The House of Representatives standing committee on economics has released the responses of a number of banks to a question from Mr Wilson, around raiding superannuation savings to purchase a home.
Mr Wilson, who is chair of the committee, has previously rallied for early access of superannuation savings for first home buyers, to place towards house deposits – despite Superannuation Minister Jane Hume denying the government would consider implementing such a measure.
He has also explored the idea during parliamentary hearings, where the standing committee has summoned chief executives from the banking industry.
During a hearing, Westpac had indicated it could explore whether it was able to develop a product that uses super as a form of security, in the event that housing for super was permitted by law.

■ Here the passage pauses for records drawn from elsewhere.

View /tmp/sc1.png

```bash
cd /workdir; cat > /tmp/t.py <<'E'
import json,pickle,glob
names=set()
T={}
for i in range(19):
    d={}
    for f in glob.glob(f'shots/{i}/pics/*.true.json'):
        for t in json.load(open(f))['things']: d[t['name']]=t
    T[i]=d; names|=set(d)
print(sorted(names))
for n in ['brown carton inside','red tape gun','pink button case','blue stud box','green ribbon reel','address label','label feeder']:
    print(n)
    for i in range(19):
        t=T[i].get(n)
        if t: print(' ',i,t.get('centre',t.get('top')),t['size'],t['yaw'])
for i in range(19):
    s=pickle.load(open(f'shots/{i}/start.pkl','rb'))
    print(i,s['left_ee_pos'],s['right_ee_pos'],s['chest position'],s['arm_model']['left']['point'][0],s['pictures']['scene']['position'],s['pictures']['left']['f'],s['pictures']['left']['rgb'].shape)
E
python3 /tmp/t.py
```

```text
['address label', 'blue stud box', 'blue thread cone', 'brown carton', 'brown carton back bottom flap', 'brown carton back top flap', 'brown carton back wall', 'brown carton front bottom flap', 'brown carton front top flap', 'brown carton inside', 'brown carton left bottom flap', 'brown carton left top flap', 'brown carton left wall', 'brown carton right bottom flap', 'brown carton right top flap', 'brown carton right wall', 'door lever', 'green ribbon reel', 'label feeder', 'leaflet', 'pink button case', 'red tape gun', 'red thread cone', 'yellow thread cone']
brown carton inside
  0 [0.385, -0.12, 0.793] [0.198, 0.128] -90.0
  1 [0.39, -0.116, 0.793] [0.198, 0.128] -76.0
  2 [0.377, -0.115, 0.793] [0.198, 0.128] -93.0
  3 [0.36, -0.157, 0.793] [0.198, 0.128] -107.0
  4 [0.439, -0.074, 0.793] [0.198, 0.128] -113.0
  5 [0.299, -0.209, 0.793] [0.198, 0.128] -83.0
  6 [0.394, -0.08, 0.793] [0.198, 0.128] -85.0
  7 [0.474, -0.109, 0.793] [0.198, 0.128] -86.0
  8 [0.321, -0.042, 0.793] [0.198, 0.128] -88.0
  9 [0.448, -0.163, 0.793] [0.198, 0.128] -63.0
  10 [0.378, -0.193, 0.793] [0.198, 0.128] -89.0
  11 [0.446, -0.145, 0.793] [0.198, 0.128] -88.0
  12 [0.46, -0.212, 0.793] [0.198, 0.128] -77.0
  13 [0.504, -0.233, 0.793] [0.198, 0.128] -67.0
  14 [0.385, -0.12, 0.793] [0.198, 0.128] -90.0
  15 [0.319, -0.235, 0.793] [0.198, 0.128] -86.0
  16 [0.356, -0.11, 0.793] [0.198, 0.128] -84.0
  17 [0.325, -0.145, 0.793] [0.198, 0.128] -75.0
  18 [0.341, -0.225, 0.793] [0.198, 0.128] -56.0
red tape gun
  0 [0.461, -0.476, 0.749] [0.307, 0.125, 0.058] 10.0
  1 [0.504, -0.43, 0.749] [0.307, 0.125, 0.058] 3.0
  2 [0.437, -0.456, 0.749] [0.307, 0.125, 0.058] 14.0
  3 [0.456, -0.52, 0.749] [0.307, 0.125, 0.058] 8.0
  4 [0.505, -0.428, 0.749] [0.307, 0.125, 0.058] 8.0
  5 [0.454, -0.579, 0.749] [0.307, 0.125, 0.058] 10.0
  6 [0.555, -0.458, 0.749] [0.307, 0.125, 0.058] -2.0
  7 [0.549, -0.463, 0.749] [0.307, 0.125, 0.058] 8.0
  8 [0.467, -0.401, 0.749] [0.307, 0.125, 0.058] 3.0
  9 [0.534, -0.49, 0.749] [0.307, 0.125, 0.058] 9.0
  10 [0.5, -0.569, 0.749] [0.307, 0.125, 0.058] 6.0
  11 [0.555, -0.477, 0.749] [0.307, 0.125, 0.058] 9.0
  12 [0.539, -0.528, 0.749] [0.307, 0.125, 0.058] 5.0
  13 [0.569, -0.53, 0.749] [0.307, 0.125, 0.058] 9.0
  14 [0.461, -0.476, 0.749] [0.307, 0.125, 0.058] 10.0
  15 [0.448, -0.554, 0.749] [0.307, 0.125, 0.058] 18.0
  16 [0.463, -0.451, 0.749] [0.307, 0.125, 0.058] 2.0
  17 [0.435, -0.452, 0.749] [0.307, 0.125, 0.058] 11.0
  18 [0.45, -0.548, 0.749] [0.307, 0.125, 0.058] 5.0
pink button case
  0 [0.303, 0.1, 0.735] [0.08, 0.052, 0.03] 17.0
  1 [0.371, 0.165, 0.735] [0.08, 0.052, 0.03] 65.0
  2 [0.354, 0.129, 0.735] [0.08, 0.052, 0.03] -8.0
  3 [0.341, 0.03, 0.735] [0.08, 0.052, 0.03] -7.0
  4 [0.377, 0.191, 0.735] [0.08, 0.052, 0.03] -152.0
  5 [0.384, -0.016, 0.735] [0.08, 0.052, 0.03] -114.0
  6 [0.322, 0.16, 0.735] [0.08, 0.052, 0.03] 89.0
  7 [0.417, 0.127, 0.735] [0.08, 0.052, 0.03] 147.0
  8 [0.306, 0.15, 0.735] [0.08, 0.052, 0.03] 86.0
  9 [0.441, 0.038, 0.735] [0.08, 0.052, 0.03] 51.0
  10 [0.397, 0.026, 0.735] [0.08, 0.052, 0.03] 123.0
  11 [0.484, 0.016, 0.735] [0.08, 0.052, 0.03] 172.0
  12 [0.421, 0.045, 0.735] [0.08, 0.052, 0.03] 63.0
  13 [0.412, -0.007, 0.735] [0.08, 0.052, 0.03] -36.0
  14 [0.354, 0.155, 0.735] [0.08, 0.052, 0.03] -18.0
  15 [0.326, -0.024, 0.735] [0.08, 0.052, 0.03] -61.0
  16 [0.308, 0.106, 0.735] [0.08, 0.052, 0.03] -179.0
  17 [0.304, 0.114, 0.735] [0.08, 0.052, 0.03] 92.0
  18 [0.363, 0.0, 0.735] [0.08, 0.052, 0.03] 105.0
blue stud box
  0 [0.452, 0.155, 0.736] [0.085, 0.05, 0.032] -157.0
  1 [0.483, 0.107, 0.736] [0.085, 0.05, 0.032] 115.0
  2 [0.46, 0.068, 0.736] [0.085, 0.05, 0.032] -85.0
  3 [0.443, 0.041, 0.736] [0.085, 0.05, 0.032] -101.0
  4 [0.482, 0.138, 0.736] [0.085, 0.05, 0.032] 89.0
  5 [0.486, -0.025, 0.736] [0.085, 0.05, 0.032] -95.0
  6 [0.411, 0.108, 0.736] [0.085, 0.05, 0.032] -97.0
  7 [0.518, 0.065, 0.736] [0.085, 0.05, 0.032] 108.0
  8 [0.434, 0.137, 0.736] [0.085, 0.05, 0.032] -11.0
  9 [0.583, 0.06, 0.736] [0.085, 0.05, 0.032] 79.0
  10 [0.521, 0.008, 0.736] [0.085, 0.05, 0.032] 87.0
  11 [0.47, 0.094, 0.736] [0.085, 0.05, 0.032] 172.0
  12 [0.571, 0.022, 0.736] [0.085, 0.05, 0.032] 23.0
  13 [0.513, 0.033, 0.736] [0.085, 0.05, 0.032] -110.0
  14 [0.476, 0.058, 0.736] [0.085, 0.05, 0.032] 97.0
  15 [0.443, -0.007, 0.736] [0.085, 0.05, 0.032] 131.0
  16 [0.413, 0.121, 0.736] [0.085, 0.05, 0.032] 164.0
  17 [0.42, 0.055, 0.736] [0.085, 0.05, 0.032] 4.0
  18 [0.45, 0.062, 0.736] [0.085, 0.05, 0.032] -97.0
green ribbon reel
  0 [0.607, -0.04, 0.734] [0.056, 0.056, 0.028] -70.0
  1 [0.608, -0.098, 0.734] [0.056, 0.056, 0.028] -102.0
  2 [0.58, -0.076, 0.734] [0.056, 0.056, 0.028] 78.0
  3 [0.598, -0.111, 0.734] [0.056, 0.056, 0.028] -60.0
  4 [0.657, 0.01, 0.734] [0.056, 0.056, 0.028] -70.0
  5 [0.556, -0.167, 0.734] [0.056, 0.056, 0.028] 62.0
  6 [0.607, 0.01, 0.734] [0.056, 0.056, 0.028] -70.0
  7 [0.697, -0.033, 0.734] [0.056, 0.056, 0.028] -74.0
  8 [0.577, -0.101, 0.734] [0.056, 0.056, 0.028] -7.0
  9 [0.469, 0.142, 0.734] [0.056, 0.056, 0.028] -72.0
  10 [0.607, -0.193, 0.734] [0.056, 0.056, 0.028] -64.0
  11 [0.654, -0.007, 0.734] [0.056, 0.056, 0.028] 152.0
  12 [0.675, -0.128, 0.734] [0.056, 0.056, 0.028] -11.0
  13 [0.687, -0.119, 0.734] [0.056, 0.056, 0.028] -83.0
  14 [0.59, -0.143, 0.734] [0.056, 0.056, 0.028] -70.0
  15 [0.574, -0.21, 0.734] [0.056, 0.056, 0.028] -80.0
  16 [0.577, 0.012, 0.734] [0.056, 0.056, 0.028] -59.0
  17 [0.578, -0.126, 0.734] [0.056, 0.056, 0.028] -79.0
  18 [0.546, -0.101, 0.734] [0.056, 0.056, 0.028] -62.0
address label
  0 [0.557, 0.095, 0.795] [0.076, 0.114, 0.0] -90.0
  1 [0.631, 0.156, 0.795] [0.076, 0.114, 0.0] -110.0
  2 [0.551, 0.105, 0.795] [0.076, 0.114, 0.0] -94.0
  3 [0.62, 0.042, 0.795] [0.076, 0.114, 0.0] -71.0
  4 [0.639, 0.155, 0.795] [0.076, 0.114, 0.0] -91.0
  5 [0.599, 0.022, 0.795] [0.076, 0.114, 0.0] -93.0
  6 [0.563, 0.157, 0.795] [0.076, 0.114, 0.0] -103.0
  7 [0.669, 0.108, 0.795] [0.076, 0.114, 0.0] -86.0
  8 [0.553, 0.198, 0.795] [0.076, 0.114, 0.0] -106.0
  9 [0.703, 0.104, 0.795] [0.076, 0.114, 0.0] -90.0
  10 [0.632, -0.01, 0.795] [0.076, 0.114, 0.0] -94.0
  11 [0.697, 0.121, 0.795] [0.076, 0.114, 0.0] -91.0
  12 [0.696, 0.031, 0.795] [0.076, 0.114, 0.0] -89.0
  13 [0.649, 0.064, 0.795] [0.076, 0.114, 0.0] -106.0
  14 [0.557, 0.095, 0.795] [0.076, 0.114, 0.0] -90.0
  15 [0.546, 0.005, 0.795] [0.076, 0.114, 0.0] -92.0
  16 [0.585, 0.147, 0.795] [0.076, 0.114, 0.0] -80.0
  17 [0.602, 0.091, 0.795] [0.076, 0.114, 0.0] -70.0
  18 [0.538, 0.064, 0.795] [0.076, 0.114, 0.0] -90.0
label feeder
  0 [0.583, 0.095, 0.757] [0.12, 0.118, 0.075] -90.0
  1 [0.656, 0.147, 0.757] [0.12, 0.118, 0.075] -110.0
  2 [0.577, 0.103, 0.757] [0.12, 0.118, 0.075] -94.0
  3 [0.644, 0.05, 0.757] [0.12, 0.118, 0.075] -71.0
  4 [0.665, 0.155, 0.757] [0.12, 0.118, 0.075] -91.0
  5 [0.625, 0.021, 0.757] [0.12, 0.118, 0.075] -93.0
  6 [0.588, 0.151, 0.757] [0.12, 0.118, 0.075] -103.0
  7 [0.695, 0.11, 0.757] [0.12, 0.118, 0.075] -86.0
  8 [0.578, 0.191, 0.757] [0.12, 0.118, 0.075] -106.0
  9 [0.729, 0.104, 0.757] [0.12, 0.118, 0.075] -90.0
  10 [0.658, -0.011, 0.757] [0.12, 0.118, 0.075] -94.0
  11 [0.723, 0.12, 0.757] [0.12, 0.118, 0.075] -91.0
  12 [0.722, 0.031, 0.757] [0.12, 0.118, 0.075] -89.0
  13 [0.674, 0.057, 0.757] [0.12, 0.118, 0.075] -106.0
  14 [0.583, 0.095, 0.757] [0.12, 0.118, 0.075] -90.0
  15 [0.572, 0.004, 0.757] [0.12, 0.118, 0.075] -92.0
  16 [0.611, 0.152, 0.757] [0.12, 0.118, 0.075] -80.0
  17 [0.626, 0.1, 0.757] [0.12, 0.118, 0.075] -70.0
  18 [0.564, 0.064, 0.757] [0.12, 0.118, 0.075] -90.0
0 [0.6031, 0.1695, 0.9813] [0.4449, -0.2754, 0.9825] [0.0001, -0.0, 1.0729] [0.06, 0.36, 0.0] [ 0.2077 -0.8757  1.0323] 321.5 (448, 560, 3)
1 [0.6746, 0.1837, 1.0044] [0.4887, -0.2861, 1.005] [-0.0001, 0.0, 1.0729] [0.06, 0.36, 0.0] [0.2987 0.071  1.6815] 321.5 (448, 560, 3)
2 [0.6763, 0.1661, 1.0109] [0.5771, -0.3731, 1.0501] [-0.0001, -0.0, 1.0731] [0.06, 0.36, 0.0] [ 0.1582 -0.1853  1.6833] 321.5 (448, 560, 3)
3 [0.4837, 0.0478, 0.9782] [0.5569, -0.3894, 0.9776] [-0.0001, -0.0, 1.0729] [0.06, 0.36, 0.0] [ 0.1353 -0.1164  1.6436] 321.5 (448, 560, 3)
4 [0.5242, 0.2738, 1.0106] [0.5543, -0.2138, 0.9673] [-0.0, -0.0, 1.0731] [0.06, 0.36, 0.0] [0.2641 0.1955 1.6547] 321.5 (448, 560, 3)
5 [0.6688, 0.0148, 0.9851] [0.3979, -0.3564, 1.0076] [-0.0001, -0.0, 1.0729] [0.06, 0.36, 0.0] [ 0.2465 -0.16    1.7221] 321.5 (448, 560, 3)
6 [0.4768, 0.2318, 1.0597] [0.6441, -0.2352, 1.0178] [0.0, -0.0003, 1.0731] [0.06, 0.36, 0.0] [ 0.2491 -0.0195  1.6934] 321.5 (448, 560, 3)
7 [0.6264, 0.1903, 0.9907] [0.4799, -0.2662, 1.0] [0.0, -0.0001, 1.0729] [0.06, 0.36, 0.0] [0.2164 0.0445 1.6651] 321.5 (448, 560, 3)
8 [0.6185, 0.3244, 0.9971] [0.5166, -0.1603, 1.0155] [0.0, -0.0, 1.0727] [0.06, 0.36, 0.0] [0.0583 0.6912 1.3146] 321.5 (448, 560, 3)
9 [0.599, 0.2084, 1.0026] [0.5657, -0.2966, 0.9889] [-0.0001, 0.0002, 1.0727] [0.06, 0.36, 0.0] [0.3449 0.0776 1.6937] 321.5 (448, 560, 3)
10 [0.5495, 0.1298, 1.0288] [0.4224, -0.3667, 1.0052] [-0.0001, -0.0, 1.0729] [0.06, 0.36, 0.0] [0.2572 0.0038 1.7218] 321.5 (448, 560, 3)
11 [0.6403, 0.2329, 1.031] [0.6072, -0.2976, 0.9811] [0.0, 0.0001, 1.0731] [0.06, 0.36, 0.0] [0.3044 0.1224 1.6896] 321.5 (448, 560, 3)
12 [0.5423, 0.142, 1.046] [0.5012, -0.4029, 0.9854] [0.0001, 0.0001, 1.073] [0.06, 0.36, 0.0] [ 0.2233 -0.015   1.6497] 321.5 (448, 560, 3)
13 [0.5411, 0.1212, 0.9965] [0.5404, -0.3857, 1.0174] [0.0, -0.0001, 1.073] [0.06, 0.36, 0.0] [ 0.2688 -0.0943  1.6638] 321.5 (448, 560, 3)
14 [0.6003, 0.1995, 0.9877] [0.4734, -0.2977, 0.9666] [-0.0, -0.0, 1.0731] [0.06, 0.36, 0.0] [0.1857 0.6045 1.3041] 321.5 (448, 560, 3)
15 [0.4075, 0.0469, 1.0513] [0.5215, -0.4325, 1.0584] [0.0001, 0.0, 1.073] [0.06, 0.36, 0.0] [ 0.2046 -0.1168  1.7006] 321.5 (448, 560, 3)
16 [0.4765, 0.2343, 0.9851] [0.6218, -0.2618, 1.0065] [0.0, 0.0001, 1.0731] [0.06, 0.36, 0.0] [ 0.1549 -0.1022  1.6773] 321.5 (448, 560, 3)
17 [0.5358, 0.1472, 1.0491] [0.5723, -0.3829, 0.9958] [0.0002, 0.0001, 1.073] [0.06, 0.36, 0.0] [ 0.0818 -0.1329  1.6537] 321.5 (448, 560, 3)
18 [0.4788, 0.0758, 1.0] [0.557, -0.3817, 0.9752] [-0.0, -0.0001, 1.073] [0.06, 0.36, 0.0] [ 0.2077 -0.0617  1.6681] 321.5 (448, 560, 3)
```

Mr Wilson had asked the CEOs of the big four banks and a number of non-majors, what legislative change would be required to allow them to devise a product that uses super as a form of security, for consumers buying their first home.
According to CBA, the exact changes would depend on how the scheme was intended to operate.
ANZ listed laws in superannuation, bankruptcy, security, taxation prudential regulation as potential hurdles.
A lender would need to be able to obtain effective security over the borrower’s interest in their super fund, the bank noted.
“An interest in a superannuation fund generally entitles the beneficiary to cash their benefits when a condition of release is met (e.g. turning 65 or attaining the preservation age and retiring),” ANZ stated.
“Assuming that a lender was able to perfect legal security over the interest, it would also need to be able to access funds upon a default occurring, rather than waiting for a condition of release to be met (which may be some time in the future and may be subject to change). This may require a new condition of release connected with the enforcement of the lender’s security.”
NAB pointed to the Superannuation Industry (Supervision) Act 1993, which includes safeguards to protect super funds against action from third parties.
“There is a range of factors a financial institution would need to consider in developing any product utilising superannuation as a form of security against a loan, if this was government policy,” the bank stated.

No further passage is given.